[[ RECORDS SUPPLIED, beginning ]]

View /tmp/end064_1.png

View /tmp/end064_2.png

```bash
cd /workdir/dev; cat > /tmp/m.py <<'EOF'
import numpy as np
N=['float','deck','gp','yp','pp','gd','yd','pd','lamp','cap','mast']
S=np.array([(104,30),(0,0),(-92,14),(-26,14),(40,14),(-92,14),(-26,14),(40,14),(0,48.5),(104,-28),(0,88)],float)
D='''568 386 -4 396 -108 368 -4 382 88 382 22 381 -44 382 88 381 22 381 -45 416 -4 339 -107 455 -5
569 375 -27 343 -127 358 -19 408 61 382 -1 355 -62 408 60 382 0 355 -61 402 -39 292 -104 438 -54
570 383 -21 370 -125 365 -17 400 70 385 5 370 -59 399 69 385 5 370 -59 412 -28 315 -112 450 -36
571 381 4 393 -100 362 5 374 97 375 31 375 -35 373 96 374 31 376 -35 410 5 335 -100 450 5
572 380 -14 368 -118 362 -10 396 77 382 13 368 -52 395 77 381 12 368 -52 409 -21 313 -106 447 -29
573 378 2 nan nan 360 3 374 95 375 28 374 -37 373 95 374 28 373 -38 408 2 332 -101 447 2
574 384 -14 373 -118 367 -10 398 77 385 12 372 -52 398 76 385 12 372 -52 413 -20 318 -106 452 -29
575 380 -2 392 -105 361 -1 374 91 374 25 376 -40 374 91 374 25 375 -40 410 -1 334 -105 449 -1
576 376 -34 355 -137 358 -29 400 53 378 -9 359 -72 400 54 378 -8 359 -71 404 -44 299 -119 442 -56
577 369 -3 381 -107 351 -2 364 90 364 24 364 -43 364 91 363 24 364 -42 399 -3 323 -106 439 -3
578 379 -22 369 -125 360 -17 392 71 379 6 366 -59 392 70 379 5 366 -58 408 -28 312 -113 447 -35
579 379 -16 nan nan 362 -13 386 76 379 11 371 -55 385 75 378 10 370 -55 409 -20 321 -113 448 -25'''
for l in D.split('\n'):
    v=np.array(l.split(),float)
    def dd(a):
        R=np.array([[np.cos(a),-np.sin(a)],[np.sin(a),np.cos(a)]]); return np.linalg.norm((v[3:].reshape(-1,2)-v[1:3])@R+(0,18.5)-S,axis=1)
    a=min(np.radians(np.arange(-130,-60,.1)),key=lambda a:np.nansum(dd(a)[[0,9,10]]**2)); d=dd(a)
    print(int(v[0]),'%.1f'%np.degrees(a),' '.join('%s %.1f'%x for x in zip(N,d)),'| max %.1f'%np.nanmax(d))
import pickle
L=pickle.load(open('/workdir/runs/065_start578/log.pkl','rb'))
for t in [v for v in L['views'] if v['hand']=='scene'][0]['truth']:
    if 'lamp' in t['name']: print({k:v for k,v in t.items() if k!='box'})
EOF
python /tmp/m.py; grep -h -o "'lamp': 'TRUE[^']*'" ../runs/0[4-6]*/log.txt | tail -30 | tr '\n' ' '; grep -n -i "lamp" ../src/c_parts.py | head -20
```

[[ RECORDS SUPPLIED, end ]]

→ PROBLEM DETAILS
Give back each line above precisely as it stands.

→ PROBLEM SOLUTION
View /tmp/end064_1.png

View /tmp/end064_2.png

```bash
cd /workdir/dev; cat > /tmp/m.py <<'EOF'
import numpy as np
N=['float','deck','gp','yp','pp','gd','yd','pd','lamp','cap','mast']
S=np.array([(104,30),(0,0),(-92,14),(-26,14),(40,14),(-92,14),(-26,14),(40,14),(0,48.5),(104,-28),(0,88)],float)
D='''568 386 -4 396 -108 368 -4 382 88 382 22 381 -44 382 88 381 22 381 -45 416 -4 339 -107 455 -5
569 375 -27 343 -127 358 -19 408 61 382 -1 355 -62 408 60 382 0 355 -61 402 -39 292 -104 438 -54
570 383 -21 370 -125 365 -17 400 70 385 5 370 -59 399 69 385 5 370 -59 412 -28 315 -112 450 -36
571 381 4 393 -100 362 5 374 97 375 31 375 -35 373 96 374 31 376 -35 410 5 335 -100 450 5
572 380 -14 368 -118 362 -10 396 77 382 13 368 -52 395 77 381 12 368 -52 409 -21 313 -106 447 -29
573 378 2 nan nan 360 3 374 95 375 28 374 -37 373 95 374 28 373 -38 408 2 332 -101 447 2
574 384 -14 373 -118 367 -10 398 77 385 12 372 -52 398 76 385 12 372 -52 413 -20 318 -106 452 -29
575 380 -2 392 -105 361 -1 374 91 374 25 376 -40 374 91 374 25 375 -40 410 -1 334 -105 449 -1
576 376 -34 355 -137 358 -29 400 53 378 -9 359 -72 400 54 378 -8 359 -71 404 -44 299 -119 442 -56
577 369 -3 381 -107 351 -2 364 90 364 24 364 -43 364 91 363 24 364 -42 399 -3 323 -106 439 -3
578 379 -22 369 -125 360 -17 392 71 379 6 366 -59 392 70 379 5 366 -58 408 -28 312 -113 447 -35
579 379 -16 nan nan 362 -13 386 76 379 11 371 -55 385 75 378 10 370 -55 409 -20 321 -113 448 -25'''
for l in D.split('\n'):
    v=np.array(l.split(),float)
    def dd(a):
        R=np.array([[np.cos(a),-np.sin(a)],[np.sin(a),np.cos(a)]]); return np.linalg.norm((v[3:].reshape(-1,2)-v[1:3])@R+(0,18.5)-S,axis=1)
    a=min(np.radians(np.arange(-130,-60,.1)),key=lambda a:np.nansum(dd(a)[[0,9,10]]**2)); d=dd(a)
    print(int(v[0]),'%.1f'%np.degrees(a),' '.join('%s %.1f'%x for x in zip(N,d)),'| max %.1f'%np.nanmax(d))
import pickle
L=pickle.load(open('/workdir/runs/065_start578/log.pkl','rb'))
for t in [v for v in L['views'] if v['hand']=='scene'][0]['truth']:
    if 'lamp' in t['name']: print({k:v for k,v in t.items() if k!='box'})
EOF
python /tmp/m.py; grep -h -o "'lamp': 'TRUE[^']*'" ../runs/0[4-6]*/log.txt | tail -30 | tr '\n' ' '; grep -n -i "lamp" ../src/c_parts.py | head -20
```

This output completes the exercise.